I remember the moment a friend told me that she was in love, the maroon V-neck dress that she had custom made and the black heeled sandals that her sister bought her for Christmas. I remember how elated she looked as she sat across from me, and how, in a strangely fitting way, her brown hair was tied in braids that night.
I remember the moment another friend announced that he had been accepted at a prestigious school abroad for his Master’s degree, the lucky blue shirt he was wearing, the white wooden chair he was sitting on that had two deep dents on it, the remnants of his affogato with vanilla ice cream that he ordered. I remember how we moved to embrace him, and how we could actually feel the joy within him.
I remember the moment I told the person I cared about, full of fear and hesitation, that I was bipolar. I remember his hot cappuccino next to his car keys on the table between us. I remember how we did not sit across from each other or next to each other, but diagonally. I remember how I told him I felt like a fraud because all of the qualities he said he admired in me — my unpredictability, my creativity, my frustratingly stubborn mind — was merely because of my condition. I remember how he did not look away, did not express disdain or surprise, did not even ask me questions. I remember how he said, “For me, you are not exceptional because of your condition. You are exceptional because you are you.”
There are long passages of time that I remember. I am not talking about years, which in my mind seem insignificantly long. I am not talking about months, which in my mind seem to disappear within a blink. I am not talking weeks or hours. I am talking about minutes.

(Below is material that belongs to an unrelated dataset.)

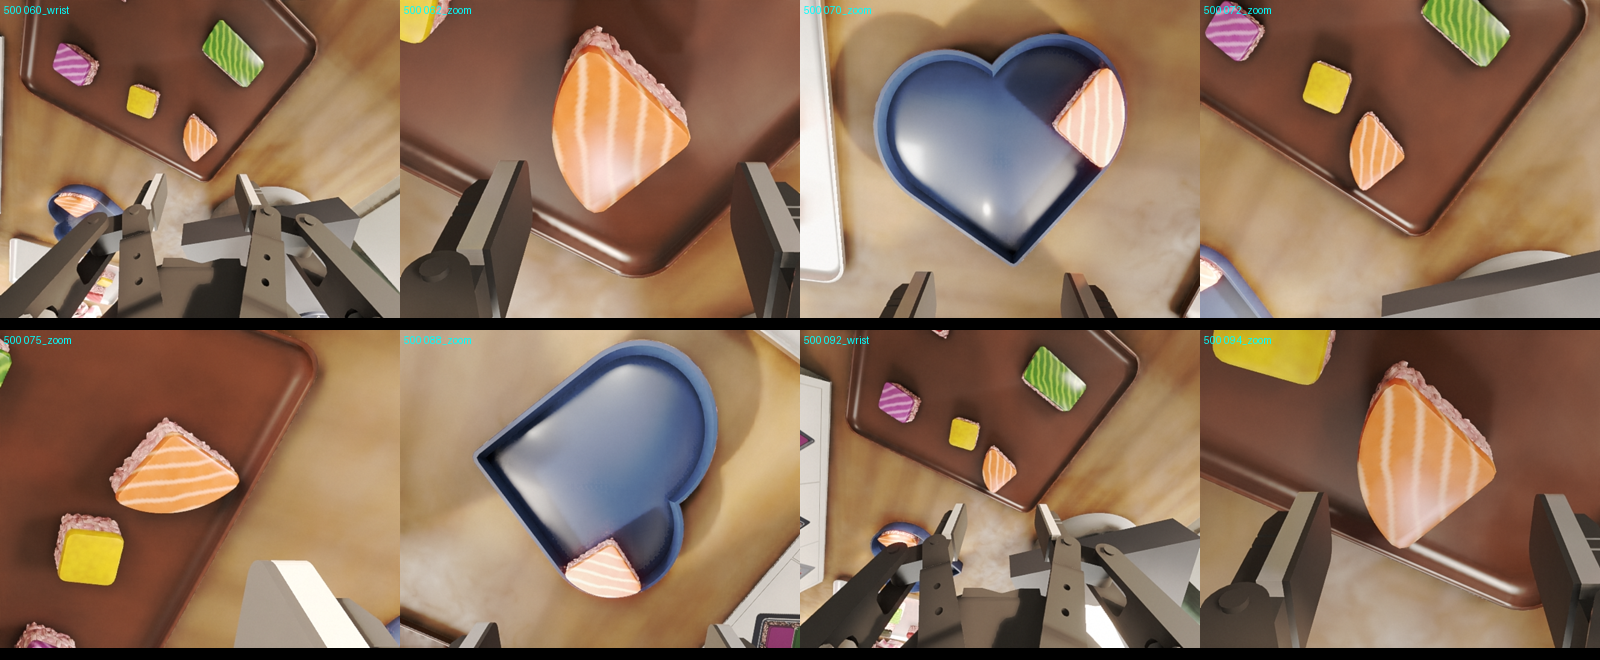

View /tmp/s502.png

There are minutes that I recall where life occurred. There are minutes where I remember what happened, in my life and beyond — conversations, friendships, weddings, funerals, breakups, relationships, illnesses, wars, births, the good, the bad and the beautiful — that are imprinted in my memory, without my knowledge or my consent.
The people around me no longer ask, “How could you remember?” but rather, “Do you remember?” And when I tell them that I do, I will assist them in exploring their mind, in finding whether there are traces of that certain memory left, and if not, as most often the case is, I remind them of the grand, lasting memory that they have lost (a passage in a book, the color of a blouse, the position of a person’s hands).
Even so, I cannot expect this degree of comprehension and patience from everyone, especially those I am not familiar with. And it is difficult, living as a human being is difficult, understanding it is difficult, explaining it, even more so. But here it is: the good, the bad and the beautiful.
Rain Chudori is an Indonesian writer and translator. She is also the founder and creative director of the literary journal, The Murmur House.